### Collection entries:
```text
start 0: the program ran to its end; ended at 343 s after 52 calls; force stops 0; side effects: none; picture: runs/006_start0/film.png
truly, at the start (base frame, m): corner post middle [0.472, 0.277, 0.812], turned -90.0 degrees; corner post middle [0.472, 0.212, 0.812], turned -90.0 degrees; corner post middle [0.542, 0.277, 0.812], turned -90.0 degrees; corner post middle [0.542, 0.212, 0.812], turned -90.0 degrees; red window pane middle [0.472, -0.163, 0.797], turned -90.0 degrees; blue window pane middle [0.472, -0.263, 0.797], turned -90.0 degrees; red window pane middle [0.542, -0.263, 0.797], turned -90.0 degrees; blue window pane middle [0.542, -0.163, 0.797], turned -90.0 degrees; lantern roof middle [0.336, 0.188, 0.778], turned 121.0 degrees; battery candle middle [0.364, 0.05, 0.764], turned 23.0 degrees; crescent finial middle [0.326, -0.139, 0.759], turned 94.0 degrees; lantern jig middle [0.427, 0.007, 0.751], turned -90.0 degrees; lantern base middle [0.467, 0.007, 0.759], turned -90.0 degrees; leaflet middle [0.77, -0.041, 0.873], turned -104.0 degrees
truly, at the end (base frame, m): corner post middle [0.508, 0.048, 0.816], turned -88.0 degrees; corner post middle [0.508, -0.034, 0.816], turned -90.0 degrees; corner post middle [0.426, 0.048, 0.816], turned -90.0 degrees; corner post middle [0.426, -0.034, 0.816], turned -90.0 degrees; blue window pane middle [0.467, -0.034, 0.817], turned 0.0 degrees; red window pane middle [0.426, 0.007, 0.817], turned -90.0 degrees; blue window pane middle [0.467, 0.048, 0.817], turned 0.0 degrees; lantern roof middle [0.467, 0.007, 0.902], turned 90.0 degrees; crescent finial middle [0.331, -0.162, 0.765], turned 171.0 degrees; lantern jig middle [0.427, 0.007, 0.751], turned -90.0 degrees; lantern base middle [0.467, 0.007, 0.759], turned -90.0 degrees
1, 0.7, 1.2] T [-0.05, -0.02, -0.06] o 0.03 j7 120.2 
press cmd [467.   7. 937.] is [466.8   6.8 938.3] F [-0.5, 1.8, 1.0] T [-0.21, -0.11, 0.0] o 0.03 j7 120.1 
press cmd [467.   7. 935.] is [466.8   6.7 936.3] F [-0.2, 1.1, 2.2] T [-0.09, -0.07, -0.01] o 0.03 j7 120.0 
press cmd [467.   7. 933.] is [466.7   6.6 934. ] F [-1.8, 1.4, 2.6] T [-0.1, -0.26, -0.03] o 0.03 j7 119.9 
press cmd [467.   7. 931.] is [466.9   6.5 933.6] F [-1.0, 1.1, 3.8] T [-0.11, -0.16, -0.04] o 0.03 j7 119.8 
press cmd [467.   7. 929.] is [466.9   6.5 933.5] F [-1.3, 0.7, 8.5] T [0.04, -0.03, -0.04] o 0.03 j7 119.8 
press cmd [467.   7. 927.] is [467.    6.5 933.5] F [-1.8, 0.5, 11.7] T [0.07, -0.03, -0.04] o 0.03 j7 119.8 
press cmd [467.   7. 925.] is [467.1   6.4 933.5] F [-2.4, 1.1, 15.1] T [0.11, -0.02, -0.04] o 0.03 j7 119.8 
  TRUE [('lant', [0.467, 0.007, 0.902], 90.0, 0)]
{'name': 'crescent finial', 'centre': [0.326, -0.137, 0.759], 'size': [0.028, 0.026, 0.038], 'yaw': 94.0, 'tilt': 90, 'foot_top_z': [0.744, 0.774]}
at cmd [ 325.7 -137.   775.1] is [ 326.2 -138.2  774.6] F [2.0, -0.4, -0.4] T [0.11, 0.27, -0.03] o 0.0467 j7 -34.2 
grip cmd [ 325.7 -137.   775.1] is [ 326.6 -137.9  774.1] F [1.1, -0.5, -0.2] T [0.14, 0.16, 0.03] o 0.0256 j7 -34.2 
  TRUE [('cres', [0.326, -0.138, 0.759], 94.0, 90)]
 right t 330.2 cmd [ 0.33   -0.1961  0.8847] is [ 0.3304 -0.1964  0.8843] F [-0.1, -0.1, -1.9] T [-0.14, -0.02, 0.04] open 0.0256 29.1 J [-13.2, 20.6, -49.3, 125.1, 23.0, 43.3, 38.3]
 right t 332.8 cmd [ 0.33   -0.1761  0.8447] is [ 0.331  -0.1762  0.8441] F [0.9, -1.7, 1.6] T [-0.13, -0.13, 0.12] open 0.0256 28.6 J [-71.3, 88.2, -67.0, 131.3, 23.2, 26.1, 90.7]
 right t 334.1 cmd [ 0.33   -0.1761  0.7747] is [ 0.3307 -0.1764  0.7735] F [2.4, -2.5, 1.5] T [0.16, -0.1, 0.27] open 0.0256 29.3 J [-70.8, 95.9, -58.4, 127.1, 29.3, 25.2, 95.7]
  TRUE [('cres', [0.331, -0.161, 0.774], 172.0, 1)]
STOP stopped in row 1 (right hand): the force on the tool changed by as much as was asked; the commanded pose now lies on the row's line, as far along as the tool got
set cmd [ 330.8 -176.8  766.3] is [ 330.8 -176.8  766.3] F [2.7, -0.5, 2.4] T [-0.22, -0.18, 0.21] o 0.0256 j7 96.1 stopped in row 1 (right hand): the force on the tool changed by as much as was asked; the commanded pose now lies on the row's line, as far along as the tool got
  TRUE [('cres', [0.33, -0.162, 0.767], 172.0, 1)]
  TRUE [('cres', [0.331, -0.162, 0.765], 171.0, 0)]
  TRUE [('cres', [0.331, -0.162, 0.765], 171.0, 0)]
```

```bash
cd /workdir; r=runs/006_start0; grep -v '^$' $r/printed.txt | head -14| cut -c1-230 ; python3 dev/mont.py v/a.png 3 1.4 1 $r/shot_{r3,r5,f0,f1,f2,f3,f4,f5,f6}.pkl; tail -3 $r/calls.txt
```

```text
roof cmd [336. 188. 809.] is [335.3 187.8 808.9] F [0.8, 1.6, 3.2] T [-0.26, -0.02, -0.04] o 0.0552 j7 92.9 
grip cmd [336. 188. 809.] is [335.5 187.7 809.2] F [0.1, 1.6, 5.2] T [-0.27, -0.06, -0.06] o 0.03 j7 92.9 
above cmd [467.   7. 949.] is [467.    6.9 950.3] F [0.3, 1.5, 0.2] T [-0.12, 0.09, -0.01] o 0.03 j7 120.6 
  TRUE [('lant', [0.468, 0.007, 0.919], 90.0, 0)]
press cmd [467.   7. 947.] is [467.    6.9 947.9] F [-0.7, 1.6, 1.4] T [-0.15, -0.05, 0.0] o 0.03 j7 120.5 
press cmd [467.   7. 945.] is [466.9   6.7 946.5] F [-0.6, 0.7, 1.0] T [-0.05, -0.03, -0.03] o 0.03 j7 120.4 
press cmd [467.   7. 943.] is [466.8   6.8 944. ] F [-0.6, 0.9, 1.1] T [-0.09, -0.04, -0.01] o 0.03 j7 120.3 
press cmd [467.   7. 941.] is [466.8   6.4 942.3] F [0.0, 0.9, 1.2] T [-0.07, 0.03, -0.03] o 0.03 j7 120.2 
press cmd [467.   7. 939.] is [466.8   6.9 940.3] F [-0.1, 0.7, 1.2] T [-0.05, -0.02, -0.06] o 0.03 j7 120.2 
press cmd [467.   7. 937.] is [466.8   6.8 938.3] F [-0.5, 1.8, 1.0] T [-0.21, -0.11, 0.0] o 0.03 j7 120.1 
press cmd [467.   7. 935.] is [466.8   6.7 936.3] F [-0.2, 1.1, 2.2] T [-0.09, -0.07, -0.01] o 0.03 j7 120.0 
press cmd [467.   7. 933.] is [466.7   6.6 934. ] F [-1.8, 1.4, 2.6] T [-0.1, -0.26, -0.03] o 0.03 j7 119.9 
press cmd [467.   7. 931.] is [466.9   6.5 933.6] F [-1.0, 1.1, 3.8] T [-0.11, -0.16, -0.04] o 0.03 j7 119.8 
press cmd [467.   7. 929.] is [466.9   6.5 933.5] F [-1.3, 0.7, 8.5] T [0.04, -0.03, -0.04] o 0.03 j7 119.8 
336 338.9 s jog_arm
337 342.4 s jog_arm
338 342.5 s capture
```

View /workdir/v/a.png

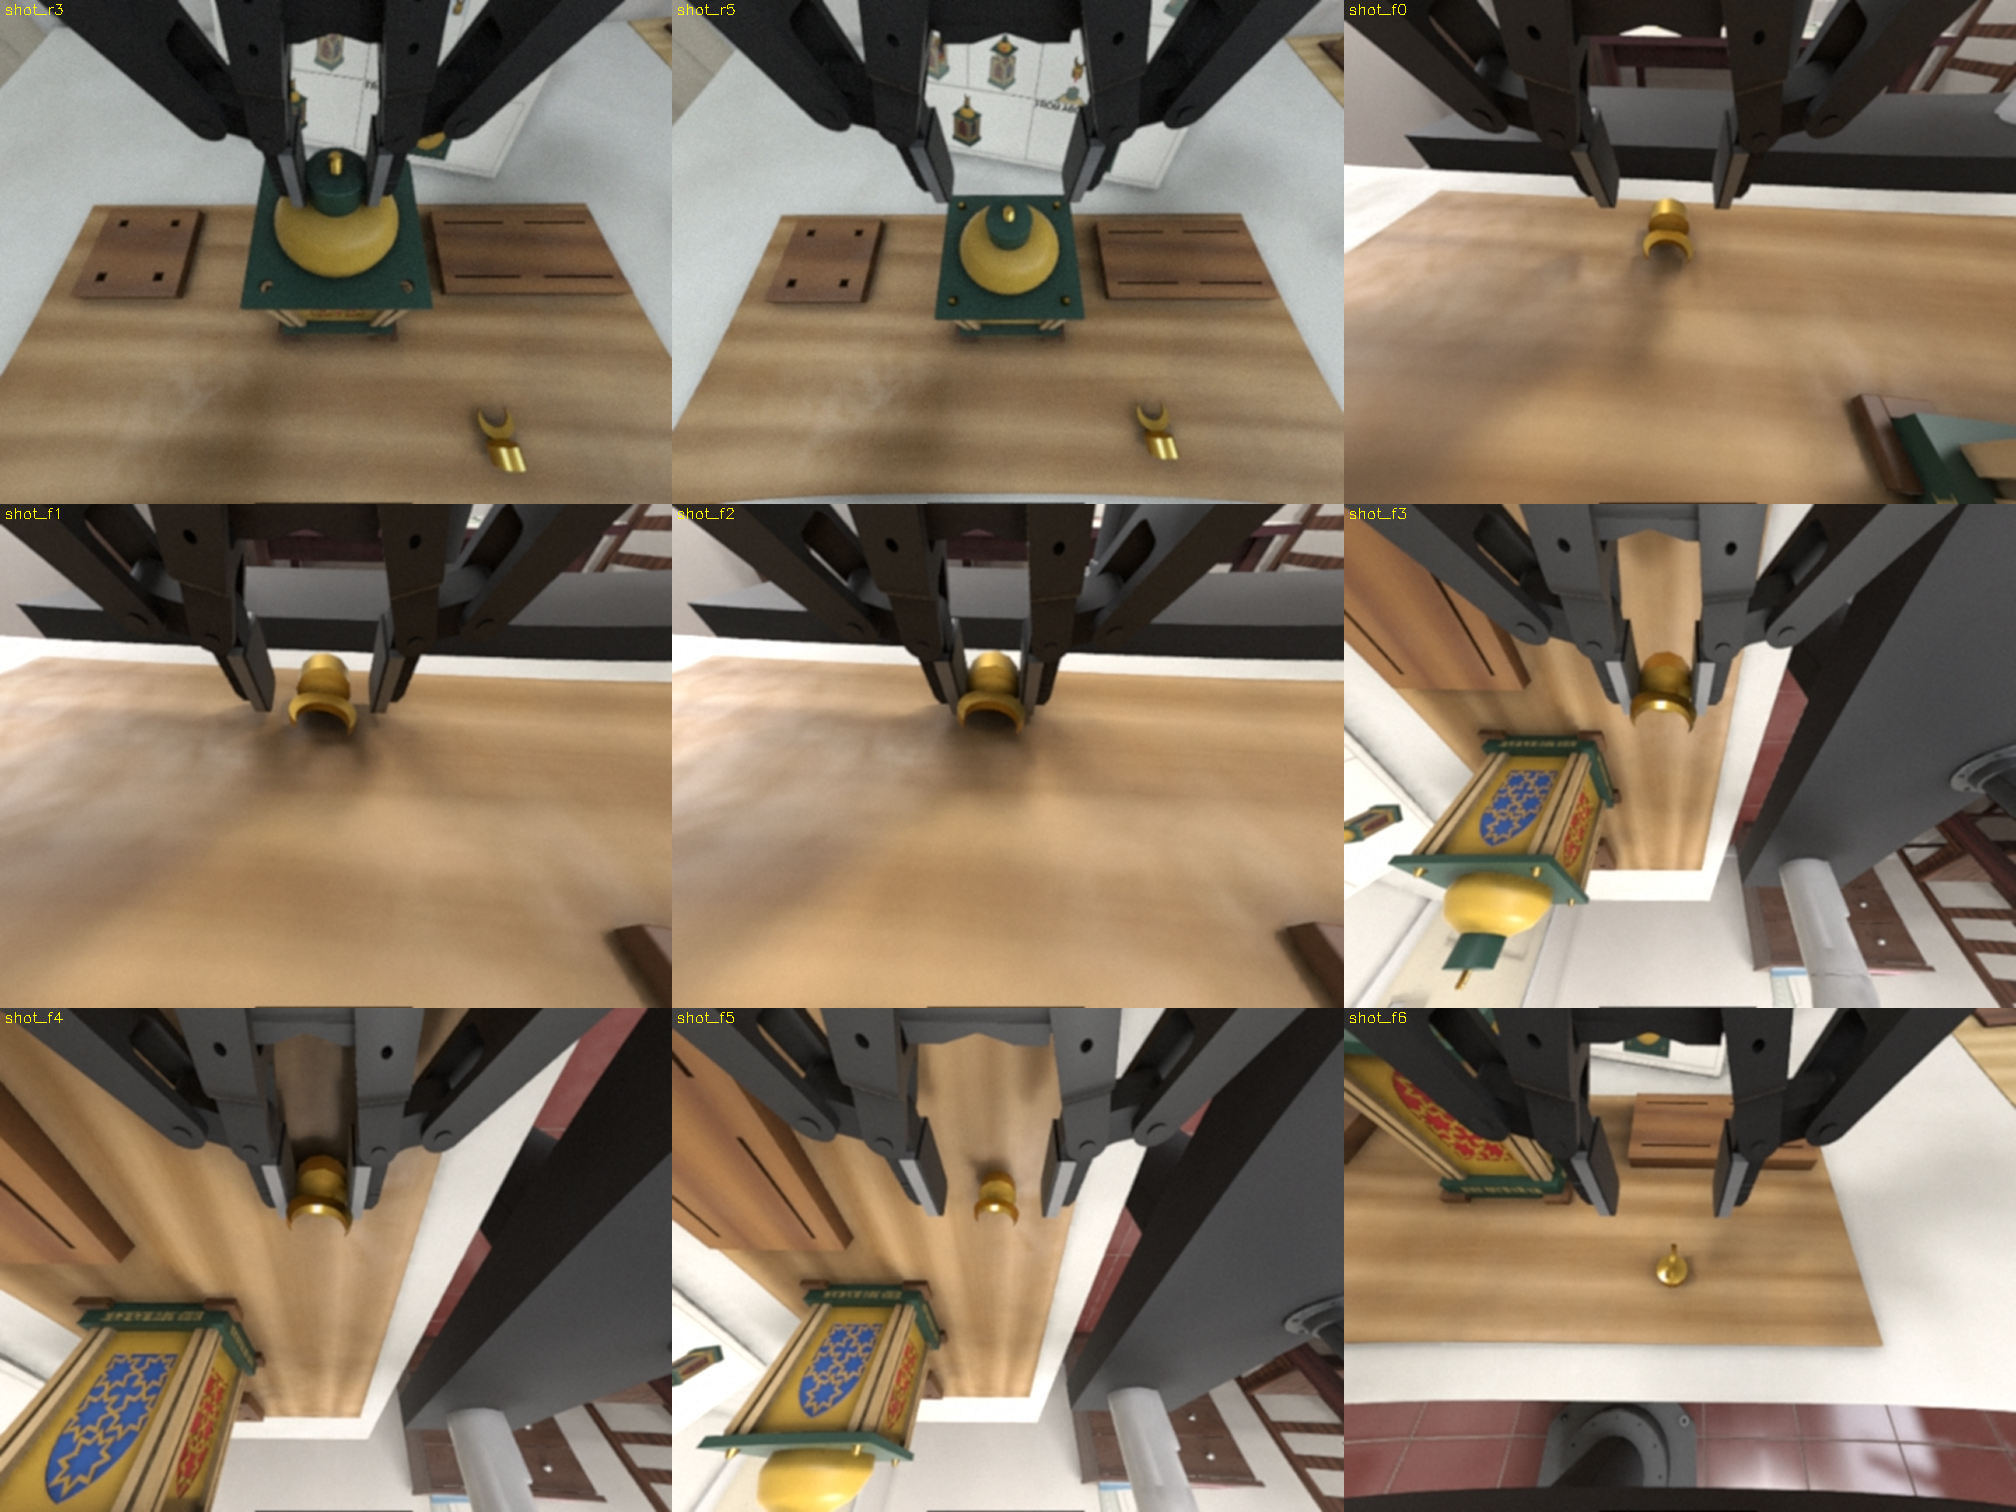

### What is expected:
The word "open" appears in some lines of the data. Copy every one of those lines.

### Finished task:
 right t 330.2 cmd [ 0.33   -0.1961  0.8847] is [ 0.3304 -0.1964  0.8843] F [-0.1, -0.1, -1.9] T [-0.14, -0.02, 0.04] open 0.0256 29.1 J [-13.2, 20.6, -49.3, 125.1, 23.0, 43.3, 38.3]
 right t 332.8 cmd [ 0.33   -0.1761  0.8447] is [ 0.331  -0.1762  0.8441] F [0.9, -1.7, 1.6] T [-0.13, -0.13, 0.12] open 0.0256 28.6 J [-71.3, 88.2, -67.0, 131.3, 23.2, 26.1, 90.7]
 right t 334.1 cmd [ 0.33   -0.1761  0.7747] is [ 0.3307 -0.1764  0.7735] F [2.4, -2.5, 1.5] T [0.16, -0.1, 0.27] open 0.0256 29.3 J [-70.8, 95.9, -58.4, 127.1, 29.3, 25.2, 95.7]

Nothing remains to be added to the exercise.